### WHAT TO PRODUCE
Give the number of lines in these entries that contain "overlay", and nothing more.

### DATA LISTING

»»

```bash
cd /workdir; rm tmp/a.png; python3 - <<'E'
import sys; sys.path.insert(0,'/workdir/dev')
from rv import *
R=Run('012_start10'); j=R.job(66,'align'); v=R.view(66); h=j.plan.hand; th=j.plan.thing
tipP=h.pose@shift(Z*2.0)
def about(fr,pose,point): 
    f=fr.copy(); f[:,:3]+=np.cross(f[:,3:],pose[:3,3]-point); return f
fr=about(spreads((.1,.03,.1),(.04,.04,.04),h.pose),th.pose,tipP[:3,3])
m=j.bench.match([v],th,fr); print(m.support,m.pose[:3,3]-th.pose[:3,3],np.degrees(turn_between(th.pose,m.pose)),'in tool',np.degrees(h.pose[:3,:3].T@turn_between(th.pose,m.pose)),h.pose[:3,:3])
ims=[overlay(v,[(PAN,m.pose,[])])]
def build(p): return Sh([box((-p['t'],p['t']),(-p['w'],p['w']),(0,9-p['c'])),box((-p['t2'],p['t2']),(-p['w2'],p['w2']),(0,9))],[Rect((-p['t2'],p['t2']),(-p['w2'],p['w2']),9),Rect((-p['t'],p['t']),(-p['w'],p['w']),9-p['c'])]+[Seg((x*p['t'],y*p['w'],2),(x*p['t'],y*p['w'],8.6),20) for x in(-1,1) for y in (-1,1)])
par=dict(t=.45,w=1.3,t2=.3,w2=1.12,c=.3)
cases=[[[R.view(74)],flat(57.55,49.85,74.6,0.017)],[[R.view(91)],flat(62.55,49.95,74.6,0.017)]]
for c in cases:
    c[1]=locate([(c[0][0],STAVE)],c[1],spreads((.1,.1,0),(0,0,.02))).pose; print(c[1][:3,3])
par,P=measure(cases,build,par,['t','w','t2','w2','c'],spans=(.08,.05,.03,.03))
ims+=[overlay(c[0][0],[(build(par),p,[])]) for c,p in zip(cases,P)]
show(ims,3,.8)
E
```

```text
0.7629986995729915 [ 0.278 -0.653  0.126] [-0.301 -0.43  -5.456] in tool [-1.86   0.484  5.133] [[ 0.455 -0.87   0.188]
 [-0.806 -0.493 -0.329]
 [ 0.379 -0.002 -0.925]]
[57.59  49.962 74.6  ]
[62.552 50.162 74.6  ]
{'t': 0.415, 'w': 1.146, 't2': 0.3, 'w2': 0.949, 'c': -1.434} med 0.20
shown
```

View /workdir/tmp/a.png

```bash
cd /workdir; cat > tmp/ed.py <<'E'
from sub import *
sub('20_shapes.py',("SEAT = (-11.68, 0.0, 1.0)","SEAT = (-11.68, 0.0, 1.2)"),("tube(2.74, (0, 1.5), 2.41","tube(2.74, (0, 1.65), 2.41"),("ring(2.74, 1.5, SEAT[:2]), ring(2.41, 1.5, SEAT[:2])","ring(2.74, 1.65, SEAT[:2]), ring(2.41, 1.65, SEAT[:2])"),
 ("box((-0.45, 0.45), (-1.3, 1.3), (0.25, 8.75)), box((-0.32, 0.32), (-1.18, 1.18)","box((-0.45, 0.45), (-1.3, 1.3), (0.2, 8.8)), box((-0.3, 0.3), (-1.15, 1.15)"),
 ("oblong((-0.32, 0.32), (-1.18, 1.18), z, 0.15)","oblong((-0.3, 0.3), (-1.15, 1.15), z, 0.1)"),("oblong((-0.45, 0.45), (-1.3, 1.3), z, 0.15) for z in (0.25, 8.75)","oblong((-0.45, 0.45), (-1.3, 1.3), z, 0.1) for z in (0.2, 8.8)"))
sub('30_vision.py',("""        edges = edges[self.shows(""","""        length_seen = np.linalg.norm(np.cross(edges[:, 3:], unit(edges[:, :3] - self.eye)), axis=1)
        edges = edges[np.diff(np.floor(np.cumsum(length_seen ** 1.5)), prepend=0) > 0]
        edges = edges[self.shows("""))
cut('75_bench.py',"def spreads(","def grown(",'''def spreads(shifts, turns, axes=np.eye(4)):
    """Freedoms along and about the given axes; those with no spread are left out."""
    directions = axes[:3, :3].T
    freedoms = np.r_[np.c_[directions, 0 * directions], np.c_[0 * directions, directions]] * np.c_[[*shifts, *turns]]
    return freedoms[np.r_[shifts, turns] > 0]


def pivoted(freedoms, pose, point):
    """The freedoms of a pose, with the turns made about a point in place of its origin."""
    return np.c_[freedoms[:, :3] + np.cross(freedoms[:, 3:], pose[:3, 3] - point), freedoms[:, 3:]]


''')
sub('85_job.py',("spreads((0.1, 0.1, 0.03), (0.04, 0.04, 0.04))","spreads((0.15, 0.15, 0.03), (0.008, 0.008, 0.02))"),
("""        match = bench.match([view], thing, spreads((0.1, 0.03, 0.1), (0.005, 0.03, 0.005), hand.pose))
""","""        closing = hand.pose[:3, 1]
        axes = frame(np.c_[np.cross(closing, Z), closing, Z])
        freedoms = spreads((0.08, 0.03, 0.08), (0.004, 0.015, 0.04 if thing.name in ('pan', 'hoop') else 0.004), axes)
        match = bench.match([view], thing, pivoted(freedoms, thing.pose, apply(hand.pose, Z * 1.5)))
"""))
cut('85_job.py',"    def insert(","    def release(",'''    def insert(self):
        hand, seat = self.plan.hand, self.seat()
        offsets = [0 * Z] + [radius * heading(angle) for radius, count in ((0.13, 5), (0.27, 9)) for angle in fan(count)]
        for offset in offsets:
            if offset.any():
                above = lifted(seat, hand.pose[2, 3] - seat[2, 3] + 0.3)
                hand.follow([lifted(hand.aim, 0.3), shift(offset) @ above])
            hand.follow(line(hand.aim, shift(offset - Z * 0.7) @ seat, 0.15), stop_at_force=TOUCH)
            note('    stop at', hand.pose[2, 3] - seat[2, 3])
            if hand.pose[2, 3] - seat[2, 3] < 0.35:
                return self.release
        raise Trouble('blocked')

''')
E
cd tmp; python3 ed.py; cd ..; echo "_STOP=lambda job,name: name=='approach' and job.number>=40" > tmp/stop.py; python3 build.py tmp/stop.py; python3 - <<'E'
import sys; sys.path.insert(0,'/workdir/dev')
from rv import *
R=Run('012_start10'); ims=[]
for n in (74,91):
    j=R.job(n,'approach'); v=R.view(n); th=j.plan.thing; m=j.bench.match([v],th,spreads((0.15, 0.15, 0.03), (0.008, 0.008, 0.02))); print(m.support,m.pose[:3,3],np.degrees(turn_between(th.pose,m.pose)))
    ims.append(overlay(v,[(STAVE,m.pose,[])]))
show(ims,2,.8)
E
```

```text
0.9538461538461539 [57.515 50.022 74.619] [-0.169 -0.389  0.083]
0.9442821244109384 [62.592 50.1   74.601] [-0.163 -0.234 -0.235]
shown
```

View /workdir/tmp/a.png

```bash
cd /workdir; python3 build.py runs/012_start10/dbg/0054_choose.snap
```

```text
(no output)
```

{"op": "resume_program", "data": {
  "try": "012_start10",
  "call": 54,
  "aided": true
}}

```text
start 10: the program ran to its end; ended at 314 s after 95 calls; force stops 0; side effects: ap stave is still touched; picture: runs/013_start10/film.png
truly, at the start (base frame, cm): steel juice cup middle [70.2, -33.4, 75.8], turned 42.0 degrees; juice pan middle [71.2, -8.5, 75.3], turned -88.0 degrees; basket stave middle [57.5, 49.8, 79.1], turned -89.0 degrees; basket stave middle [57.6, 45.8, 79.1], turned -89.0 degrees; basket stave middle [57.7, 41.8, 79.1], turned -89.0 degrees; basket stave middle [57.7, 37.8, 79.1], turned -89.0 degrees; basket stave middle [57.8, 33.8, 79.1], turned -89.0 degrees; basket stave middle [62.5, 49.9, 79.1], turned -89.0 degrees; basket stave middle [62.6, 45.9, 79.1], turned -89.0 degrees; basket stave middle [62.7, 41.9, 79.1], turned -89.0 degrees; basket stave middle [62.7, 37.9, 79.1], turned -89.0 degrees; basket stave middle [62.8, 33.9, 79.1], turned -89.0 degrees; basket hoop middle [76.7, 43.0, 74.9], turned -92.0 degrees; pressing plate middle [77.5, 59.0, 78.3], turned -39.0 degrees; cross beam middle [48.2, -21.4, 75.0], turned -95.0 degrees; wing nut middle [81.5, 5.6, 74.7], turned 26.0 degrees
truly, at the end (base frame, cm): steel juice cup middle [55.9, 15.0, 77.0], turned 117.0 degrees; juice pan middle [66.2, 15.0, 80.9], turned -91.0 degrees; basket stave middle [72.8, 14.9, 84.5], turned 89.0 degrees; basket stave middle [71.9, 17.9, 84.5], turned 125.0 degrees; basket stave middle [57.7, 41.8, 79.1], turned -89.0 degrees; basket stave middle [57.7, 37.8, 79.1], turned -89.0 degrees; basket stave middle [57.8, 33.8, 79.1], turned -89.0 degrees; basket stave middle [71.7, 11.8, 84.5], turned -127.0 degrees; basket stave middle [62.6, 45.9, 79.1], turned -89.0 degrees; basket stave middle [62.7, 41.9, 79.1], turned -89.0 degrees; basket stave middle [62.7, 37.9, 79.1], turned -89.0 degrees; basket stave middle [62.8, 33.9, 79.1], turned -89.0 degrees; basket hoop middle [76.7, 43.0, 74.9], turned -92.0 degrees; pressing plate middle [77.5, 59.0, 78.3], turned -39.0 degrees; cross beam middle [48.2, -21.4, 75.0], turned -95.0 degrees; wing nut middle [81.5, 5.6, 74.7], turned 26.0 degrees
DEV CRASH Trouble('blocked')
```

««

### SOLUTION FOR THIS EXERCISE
3